Among the stocks we are covering, Steel Dynamics (STLD) has received the highest percentage of “buy” or equivalent recommendations from analysts at 70%. According to the consensus estimates compiled by Bloomberg, Steel Dynamics carries a one-year price target of $30.71, which represents a 24.7% upside over August 31 closing prices.
The graph above shows recent Wall Street analyst recommendations for Steel Dynamics. On August 23, Clarksons Platou Securities maintained its “neutral” rating on the company with a one-year price target of $25. Berenberg is among the most bullish brokerages on Steel Dynamics and has set a one-year price target of $35. This represents a 42% upside over current price levels.
Let’s now see why most analysts seem to be bullish (SSO) on Steel Dynamics.

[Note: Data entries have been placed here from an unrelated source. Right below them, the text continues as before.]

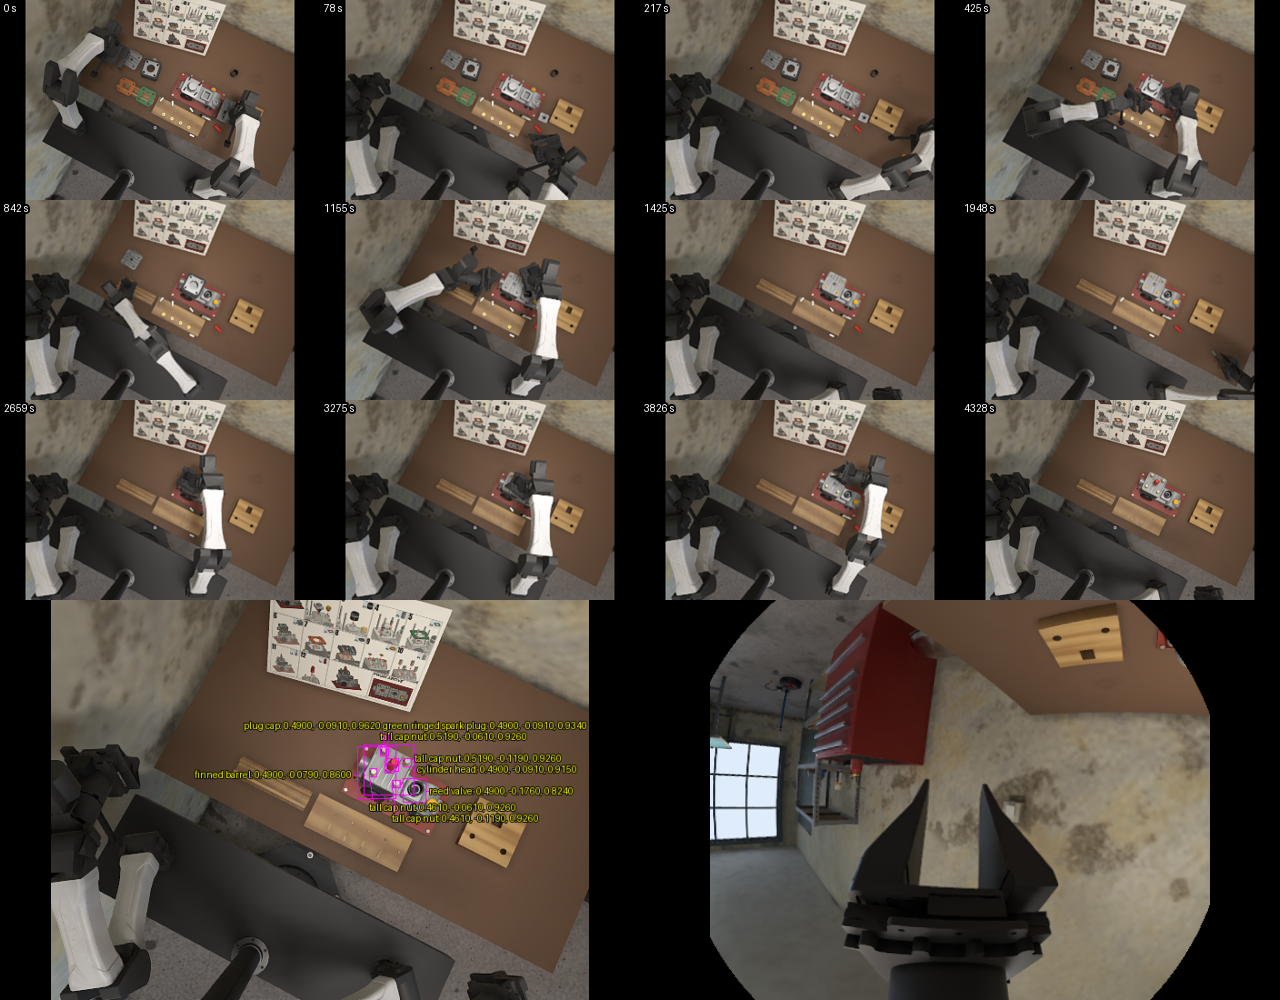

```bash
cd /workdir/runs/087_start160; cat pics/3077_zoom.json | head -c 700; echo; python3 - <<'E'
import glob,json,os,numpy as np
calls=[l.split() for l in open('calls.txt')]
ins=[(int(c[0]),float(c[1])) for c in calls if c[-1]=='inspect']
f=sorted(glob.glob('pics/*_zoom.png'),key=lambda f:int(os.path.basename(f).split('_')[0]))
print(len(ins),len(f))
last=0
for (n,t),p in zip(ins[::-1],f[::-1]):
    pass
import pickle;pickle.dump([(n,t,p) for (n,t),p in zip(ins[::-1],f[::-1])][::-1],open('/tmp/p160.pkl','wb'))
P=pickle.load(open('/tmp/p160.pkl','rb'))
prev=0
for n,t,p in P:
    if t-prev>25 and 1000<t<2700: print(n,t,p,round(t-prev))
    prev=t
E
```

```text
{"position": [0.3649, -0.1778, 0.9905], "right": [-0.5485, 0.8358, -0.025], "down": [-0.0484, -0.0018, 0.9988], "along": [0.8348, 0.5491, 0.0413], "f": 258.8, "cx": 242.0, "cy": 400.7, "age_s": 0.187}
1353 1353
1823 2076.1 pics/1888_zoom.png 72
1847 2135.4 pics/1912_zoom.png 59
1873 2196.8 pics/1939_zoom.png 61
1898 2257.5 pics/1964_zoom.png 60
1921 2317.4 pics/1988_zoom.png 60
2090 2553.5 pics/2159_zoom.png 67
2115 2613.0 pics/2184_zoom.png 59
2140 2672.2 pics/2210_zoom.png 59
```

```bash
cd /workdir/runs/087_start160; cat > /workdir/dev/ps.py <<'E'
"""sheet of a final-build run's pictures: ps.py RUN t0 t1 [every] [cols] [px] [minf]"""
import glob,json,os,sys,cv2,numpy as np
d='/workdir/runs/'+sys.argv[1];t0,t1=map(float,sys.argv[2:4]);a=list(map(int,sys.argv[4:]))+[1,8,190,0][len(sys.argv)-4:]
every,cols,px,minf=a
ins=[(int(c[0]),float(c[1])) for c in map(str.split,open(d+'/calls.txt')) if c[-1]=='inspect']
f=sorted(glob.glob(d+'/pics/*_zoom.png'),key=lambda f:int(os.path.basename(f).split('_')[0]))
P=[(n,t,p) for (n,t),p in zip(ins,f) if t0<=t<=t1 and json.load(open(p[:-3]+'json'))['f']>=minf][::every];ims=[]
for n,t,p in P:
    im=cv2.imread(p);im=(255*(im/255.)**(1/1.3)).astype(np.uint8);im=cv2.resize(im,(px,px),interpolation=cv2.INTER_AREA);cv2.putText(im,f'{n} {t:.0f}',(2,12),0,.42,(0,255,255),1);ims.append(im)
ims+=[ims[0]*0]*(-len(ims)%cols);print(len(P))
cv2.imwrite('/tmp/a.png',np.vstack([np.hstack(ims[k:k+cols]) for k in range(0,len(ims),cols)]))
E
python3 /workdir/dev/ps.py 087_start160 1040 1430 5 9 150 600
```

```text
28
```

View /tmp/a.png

Steel Dynamics has one of the most diversified end-market exposures compared to other steel companies. For example, AK Steel (AKS) gets more than half of its revenues from the automotive sector, while Nucor (NUE) relies heavily on non-residential construction demand. Diversified end-market exposure reduces a company’s risk profile, as the weakness in one customer segment doesn’t have a big impact on earnings.
Last year, U.S. Steel’s (X) performance was hit by the weakness in the energy market. However, this year, U.S. Steel’s flat rolled segment has more than made up for the weakness in the energy market. You can read Why the Best of U.S. Steel’s Flat Rolled Segment Is Yet to Come to explore this more.
Strong balance sheet
Steel Dynamics has a healthy balance sheet. The company’s financial strength should help it survive the current steel industry slowdown. It should do better than the more financially levered companies such as U.S. Steel and AK Steel if steel market conditions worsen in the coming months.